1974
réalisé par: Bertrand Blier
avec: Gérard Depardieu, Miou-Miou, Patrick Dewaere
C’est toujours triste de voir un film mal vieillir. Ce qui nous semblait pertinent dans le contexte de l’époque devient dissonant aujourd’hui. Les mœurs évoluent et parfois, le long-métrage perd de sa substance. Mais ce n’est pas tout à fait le cas des “Valseuses”, ce road-movie fou porté par Patrick Dewaere, Gérard Depardieu et Miou-Miou. Le film garde son potentiel comique mais plusieurs tournants du scénario transforment “Les valseuses” en un mini-drame sociétal.
Cette histoire, c’est celle de Jean-Claude et Pierrot, deux amis inséparables qui vivent une vie de liberté totale. Ils prennent ce qu’ils veulent, n’hésitent pas à transgresser la loi pour leur bon plaisir, et surtout accostent ouvertement toutes les dames à leur goût pour satisfaire leur appétit sexuel. En chemin, ils sont rejoints par Marie-Ange, pressée de quitter ses habitudes pour suivre les deux compères dans leur périple.
En avant-propos, on va commencer par faire un pacte: disons-nous la vérité. Le succès du film à l’époque est bien sûr lié à son contenu et son message, mais il ne fait aucun doute que l’abondance de scènes charnelles a su attirer des regards curieux. Aujourd’hui, on ne s’offusque pas, mais pour l’époque, “Les valseuses” était un film franchement osé. Nul doute que les accents “Soft Porn” du long-métrage ont su conquérir les plus coquins.
Le vrai problème en 2020, c’est que nos deux héros sont très entreprenants avec les dames, bien trop. Certes, en 1974, la libération sexuelle règne mais tout de même, des poussées de toxicité masculine ponctuent le film et invitent à s’interroger: les motivations de Pierrot et Jean-Claude ne trahissent-elles pas un mal plus profond?
Grâce à une interprétation formidable, venue d’une époque où Depardieu ne se résumait pas à un simple soûlard, on serait tenté de dire oui. Le trio d’acteurs principaux est fascinant de naturel. Une performance collective qui fait encore référence. On peut lire des traumatismes plus enfouis dans certaines attitudes, certains visages. Le film repose sur eux et ils le portent parfaitement.

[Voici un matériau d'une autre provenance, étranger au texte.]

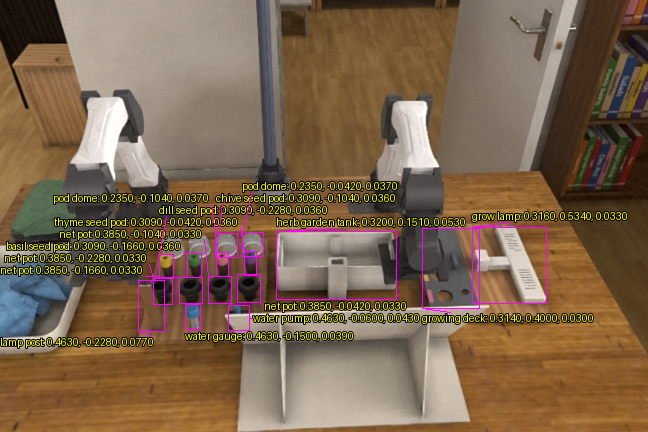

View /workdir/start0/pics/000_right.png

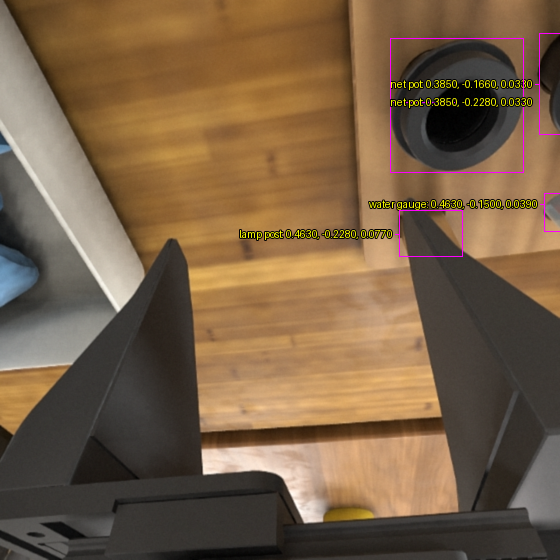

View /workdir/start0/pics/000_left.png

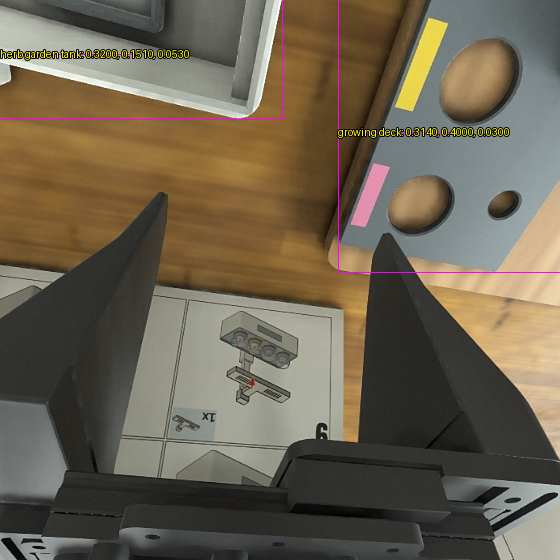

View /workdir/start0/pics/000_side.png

« Deux indiens scrutant l’horizon »
Derrière la caméra, Bertrand Blier s’appuie entre autres sur un procédé diablement efficace: Depardieu et Dewaere sont presque toujours dans le cadre, et le plus souvent ensemble. Jusque là du classique, mais en imposant également énormément de mouvement des acteurs, la démarche singulière des deux partenaires nous rappelle presque au temps du noir et blanc un côté Laurel et Hardy.
En plus de la liberté sexuelle affichée très clairement, “Les valseuses” ne va pas s’arrêter là et le film va devenir une véritable ode aux plaisirs libres. Voler une voiture juste pour faire un tour, se tirer sans payer d’un restaurant ou encore racketter un riche docteur: tout cela, le film l’expose avec une sorte de bienveillance un peu étrange mais pas insensée. Il est là le coeur du film, dans cette façon de lâcher les deux héros dans notre société et les observer évoluer.
On est aussi interpellé par le rôle de Jeanne Moreau dans l’histoire, celui d’une tout juste libérée de prison dont les deux lascars vont presque tomber amoureux. Ce personnage est au plus bas de l’échelle sociale et pourtant c’est elle qui a droit au plus de respect. D’une façon générale, plus un personnage est miséreux, plus les deux amis sont bienveillants. Liberté, mais aussi une forme de justice.
Malgré leurs sentiments déviants, Dewaere et Depardieu pourraient presque passer pour des Robins des bois: en dépouillant les riches et en le faisant avec panache et grandiloquence, on s’attache à ses deux hommes en perdition. À long terme, on imagine mal comment leur destin pourrait bien finir, mais le temps du film, on adhère à leur cause.
Le message principal du film se résume pour nous en une phrase: trop de libertés irraisonnées mènent au chaos, mais notre société contraint bien trop ses citoyens et une envie de lutte pour plus de droits gagne le spectateur.
“Les valseuses” est un film qui a mal vieilli dans certaines de ses attitudes, mais son pouvoir pour insuffler une envie de liberté n’a pas changé d’un pouce.